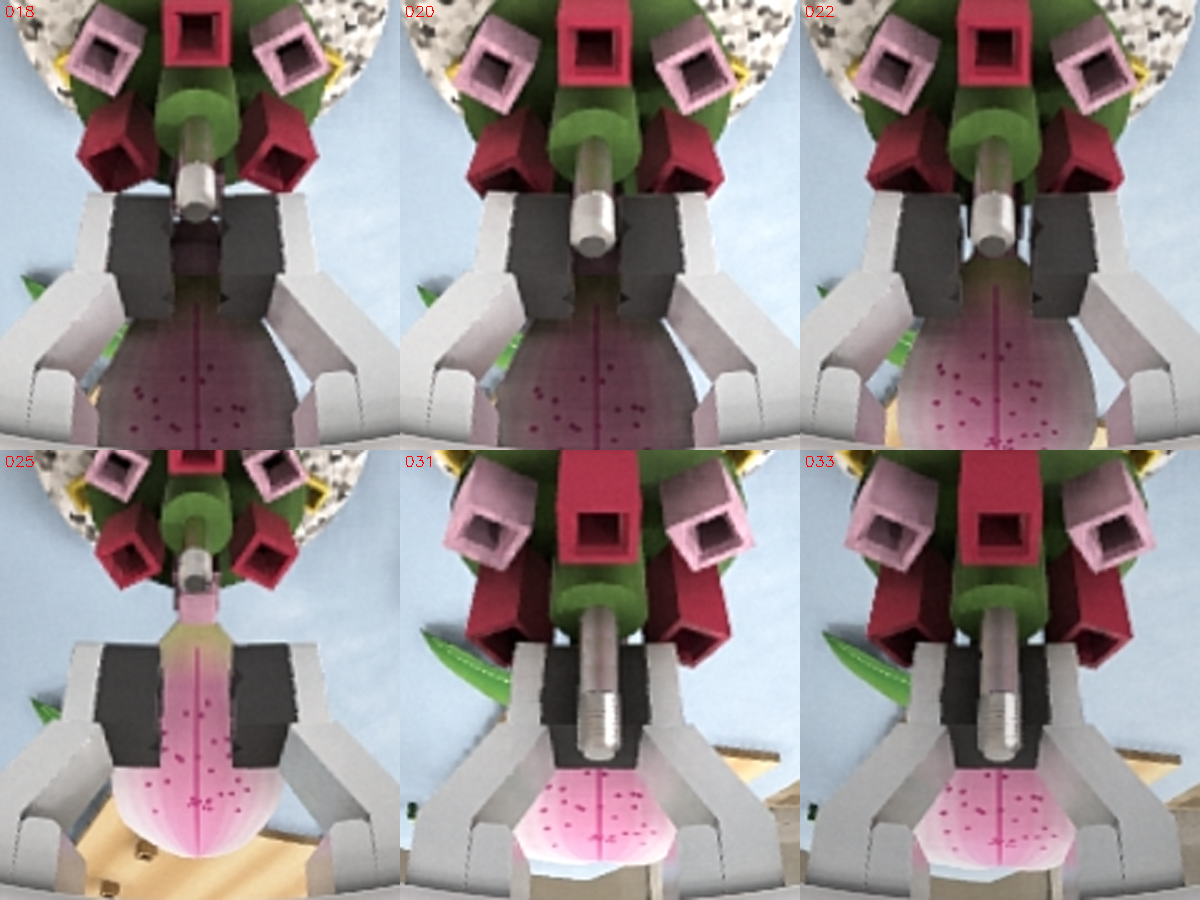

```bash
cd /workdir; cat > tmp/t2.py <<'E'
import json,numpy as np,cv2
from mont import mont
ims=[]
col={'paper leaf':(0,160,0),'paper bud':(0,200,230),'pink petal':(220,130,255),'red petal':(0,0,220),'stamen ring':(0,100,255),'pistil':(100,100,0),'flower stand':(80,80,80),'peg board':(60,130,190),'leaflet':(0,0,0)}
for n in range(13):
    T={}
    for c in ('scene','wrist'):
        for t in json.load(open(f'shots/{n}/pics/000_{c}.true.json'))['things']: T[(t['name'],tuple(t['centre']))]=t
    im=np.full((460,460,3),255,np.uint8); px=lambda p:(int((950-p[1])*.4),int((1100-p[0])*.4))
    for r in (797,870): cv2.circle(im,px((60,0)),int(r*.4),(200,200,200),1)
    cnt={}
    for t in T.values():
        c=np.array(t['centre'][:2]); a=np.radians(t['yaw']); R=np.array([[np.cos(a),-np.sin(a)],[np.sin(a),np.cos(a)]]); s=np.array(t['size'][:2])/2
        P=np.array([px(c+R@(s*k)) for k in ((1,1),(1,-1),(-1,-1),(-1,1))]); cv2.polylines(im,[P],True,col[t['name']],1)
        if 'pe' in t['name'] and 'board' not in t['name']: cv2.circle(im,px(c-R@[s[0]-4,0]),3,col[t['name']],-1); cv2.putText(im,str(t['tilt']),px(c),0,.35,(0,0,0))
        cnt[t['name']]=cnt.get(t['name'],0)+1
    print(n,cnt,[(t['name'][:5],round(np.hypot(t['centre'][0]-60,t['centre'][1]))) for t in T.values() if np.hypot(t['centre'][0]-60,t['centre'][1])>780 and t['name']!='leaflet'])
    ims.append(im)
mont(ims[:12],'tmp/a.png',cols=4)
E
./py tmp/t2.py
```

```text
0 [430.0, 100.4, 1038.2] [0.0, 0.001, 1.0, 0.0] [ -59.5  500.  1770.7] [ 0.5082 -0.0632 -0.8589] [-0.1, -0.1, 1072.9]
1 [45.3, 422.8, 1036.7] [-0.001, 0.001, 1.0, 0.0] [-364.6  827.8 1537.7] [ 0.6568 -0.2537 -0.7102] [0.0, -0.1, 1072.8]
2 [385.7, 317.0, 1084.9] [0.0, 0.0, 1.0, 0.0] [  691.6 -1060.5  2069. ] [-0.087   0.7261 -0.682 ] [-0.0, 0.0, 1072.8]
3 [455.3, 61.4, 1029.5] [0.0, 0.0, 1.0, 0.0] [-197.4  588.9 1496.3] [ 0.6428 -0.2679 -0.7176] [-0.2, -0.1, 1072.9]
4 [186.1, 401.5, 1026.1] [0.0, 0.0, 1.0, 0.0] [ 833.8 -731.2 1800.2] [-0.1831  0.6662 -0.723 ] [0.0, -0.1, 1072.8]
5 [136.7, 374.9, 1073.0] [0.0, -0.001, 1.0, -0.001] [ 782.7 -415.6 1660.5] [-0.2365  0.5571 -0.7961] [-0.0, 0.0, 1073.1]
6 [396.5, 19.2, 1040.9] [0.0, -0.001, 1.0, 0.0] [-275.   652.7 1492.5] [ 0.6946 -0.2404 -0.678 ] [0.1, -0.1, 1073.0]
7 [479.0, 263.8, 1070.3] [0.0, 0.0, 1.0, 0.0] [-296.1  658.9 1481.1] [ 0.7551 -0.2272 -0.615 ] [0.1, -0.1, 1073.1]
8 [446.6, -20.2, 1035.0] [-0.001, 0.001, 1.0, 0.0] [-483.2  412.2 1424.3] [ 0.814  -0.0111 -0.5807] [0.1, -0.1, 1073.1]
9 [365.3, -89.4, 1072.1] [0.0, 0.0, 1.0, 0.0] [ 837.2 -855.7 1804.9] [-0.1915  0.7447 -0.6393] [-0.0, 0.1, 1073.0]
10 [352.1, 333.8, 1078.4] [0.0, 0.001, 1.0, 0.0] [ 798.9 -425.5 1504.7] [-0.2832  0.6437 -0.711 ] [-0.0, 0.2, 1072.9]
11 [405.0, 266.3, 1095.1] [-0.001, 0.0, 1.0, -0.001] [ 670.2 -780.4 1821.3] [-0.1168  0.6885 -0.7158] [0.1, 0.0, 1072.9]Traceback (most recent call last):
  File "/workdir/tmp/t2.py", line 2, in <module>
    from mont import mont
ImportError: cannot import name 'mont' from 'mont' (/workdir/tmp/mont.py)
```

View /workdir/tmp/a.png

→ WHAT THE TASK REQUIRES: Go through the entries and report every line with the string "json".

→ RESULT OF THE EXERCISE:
import json,numpy as np,cv2
        for t in json.load(open(f'shots/{n}/pics/000_{c}.true.json'))['things']: T[(t['name'],tuple(t['centre']))]=t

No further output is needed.